以上の事実を認めることができ、被告本人尋問の結果中右認定に反する部分は、<証拠>に照らし容易に信用することができない。もっとも、郵便官署作成部分については成立に争いがなく、その余の部分については<証拠>により真正に成立したものと認められる乙第一号証によると、高橋順は、昭和四四年八月一四日ころ得意先へ暑中見舞状を株式会社三協合金鋳工所高橋順名義で出していることがうかがわれるけれども、これと同種の暑中見舞状が原告にも出されたことを認めしめる証拠がなく、他に右認定を覆えすに足りる的確な証拠がない。
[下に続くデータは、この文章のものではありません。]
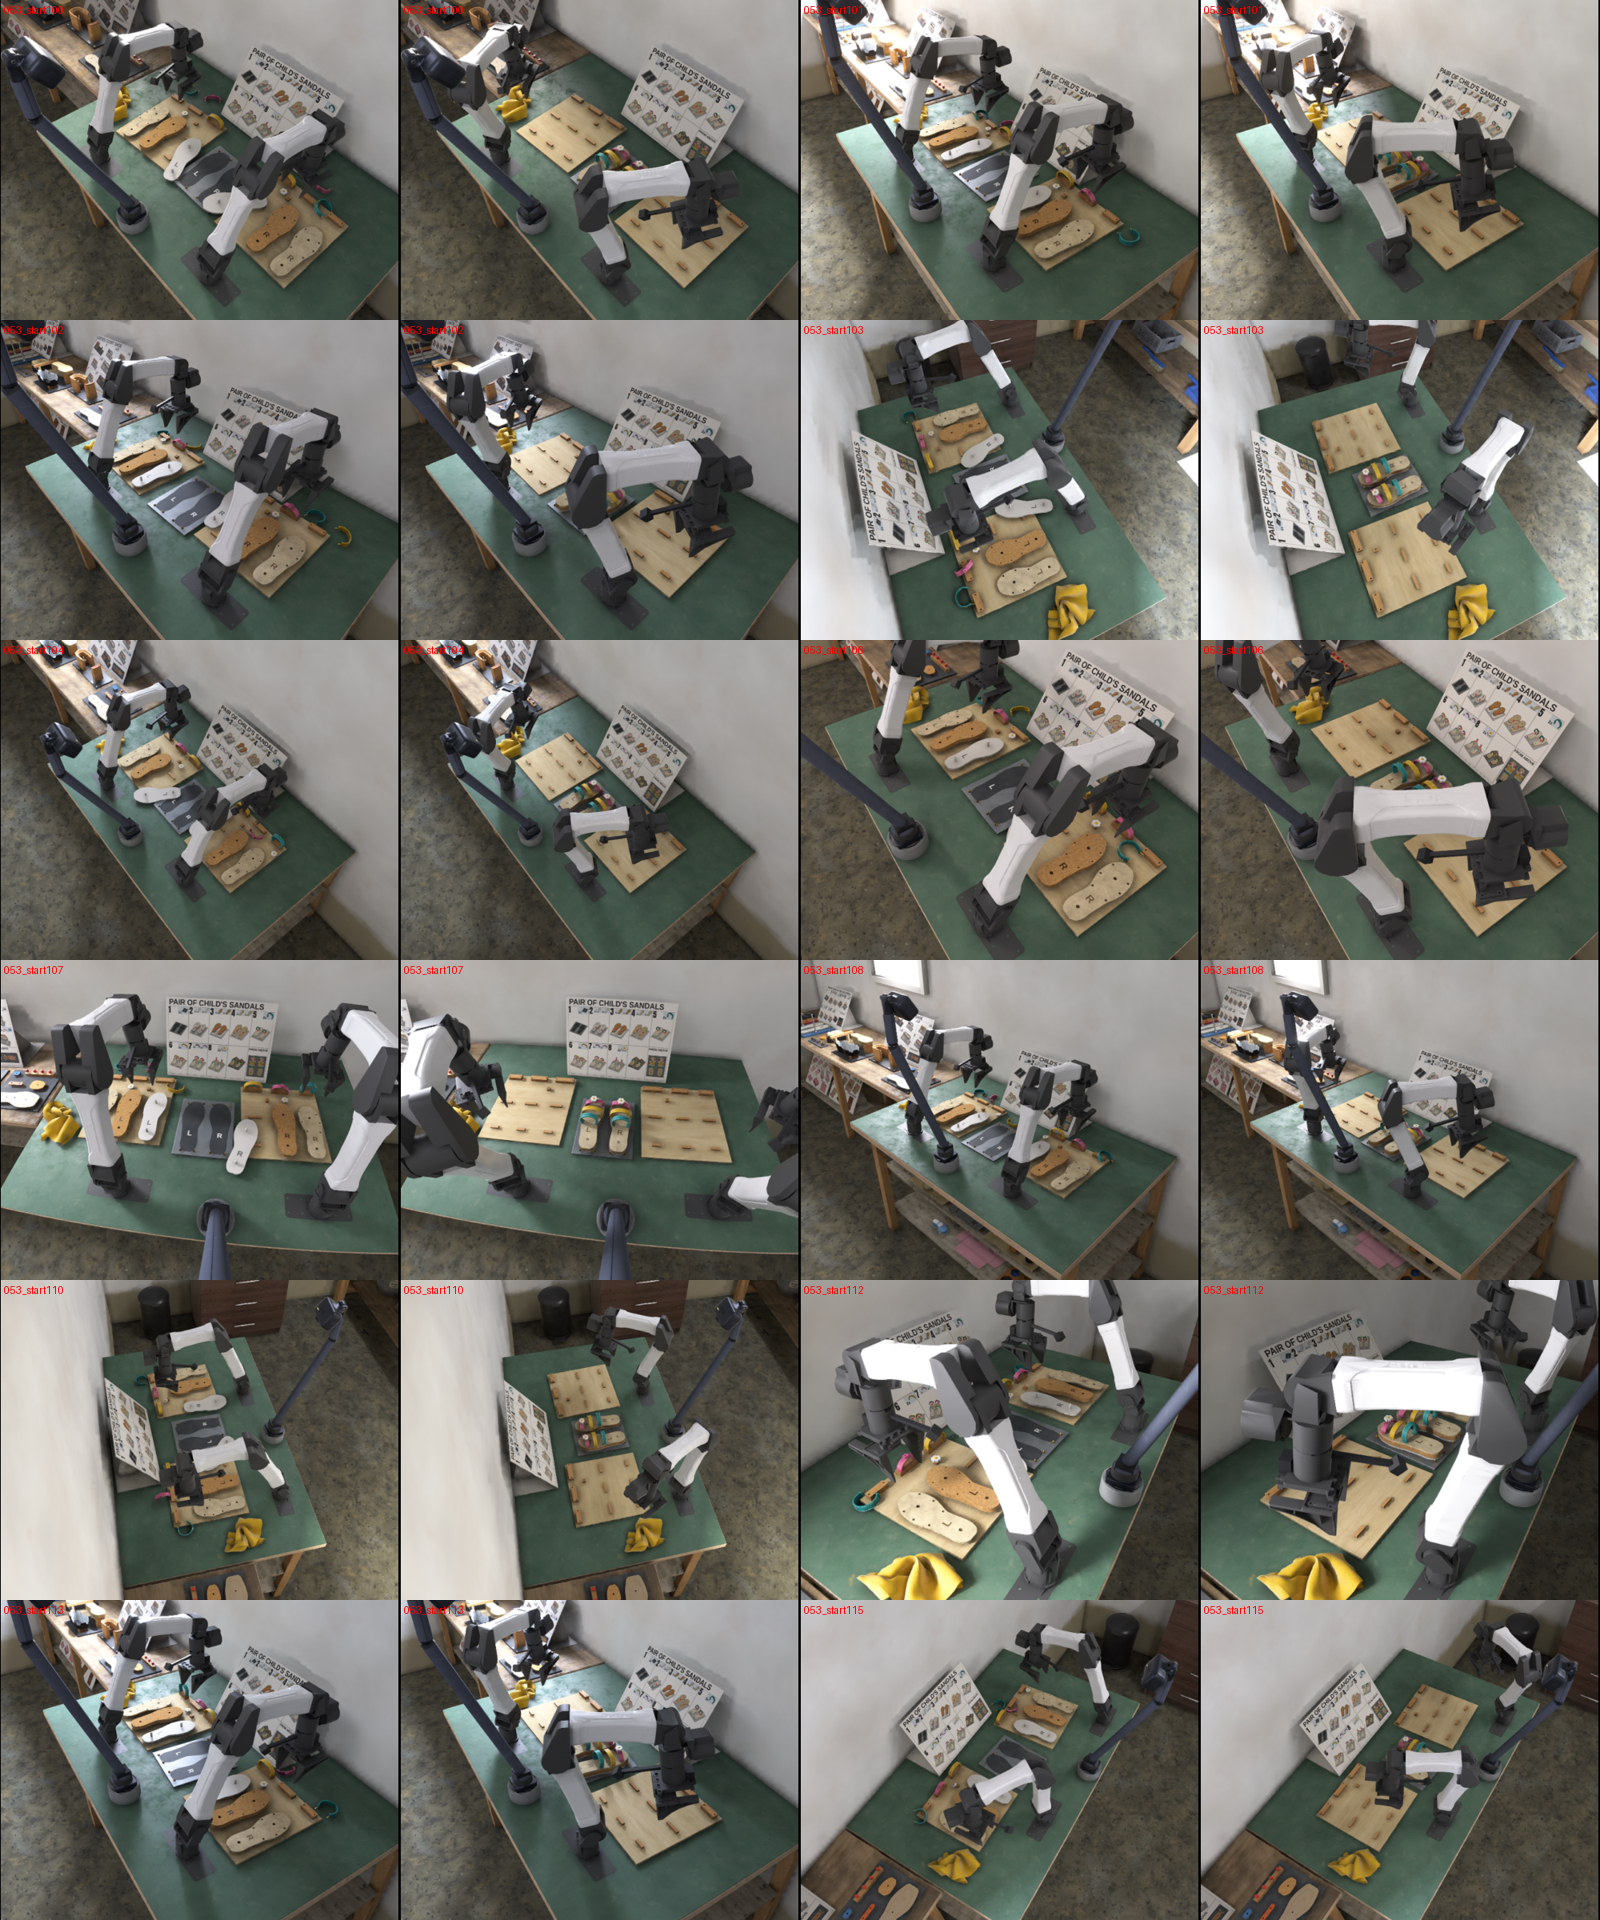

そうだとすると、被告は、高橋順に対し自己の氏名および商号である三協鋳工所こと高橋勉名義の使用を黙示的に承認していたものであり、被告は、営業主の交替を一般に知らせる方法をとることもなく、また知れた得意先等に対してもその旨を周知徹底させなかったのであるから、営業主が高橋順に交替していたにせよ、同人のした取引行為について被告をその営業主であると誤認した原告に対し、商法第二三条の規定にもとづく名板貸の責任を免れることができないというべきである。そして、被告が高橋順の行為について右法条による責任を負わねばならない以上、被告は、高橋順が右営業に関して被告の意思にもとづかずに被告名義をもって振り出した本件各手形につき善意の第三者である原告に対しその支払いの責に任じなければならぬものと解するのが相当である。<以下省略>。